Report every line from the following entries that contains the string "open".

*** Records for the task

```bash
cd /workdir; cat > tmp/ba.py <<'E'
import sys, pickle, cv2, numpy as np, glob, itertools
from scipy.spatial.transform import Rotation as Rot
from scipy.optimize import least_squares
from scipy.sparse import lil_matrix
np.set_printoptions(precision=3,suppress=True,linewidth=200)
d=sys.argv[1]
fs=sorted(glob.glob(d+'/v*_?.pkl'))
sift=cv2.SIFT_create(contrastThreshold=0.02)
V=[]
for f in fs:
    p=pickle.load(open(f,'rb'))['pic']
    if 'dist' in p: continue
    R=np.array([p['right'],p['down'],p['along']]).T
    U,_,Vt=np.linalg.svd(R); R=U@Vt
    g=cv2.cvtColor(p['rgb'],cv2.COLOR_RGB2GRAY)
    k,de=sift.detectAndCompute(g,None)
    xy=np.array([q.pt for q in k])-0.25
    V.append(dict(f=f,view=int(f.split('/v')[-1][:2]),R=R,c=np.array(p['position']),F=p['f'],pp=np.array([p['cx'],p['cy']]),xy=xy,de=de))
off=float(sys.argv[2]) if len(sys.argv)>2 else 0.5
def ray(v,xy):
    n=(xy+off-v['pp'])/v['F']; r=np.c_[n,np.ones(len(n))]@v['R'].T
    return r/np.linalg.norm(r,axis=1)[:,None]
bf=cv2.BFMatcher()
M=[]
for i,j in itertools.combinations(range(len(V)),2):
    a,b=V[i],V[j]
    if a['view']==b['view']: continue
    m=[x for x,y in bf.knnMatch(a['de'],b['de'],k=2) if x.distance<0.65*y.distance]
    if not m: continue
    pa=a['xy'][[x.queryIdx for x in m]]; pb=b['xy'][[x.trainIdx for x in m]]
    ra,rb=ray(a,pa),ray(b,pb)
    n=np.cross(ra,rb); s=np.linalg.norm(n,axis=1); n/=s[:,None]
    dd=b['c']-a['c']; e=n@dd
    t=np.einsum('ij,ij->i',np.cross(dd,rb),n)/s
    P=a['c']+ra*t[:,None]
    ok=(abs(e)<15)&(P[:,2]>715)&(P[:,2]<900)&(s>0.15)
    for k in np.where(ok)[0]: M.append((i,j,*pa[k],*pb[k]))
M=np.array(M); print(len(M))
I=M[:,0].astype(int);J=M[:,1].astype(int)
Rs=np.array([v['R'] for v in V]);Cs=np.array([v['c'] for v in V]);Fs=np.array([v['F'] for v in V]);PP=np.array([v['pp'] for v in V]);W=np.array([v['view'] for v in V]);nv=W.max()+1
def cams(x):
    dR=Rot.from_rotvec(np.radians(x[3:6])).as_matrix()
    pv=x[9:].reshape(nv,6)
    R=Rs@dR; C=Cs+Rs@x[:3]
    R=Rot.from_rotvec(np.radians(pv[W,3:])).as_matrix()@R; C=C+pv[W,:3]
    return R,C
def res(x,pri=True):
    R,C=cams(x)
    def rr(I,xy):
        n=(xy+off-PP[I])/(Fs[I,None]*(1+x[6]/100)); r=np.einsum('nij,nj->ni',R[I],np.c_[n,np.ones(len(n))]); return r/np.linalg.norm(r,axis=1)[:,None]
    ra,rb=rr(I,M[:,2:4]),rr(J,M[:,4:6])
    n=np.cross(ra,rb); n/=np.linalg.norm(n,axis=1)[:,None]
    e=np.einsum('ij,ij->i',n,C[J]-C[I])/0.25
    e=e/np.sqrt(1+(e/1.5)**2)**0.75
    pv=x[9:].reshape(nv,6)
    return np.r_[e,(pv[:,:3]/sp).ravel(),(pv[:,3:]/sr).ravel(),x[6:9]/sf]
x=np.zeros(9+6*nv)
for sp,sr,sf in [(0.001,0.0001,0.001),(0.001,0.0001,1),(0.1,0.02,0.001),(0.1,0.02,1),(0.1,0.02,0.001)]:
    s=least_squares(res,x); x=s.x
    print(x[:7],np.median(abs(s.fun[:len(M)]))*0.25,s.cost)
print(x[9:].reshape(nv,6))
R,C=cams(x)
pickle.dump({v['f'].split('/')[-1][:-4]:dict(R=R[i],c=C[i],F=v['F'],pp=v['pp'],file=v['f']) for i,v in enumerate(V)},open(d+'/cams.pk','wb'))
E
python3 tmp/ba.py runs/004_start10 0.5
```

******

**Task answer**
    p=pickle.load(open(f,'rb'))['pic']
pickle.dump({v['f'].split('/')[-1][:-4]:dict(R=R[i],c=C[i],F=v['F'],pp=v['pp'],file=v['f']) for i,v in enumerate(V)},open(d+'/cams.pk','wb'))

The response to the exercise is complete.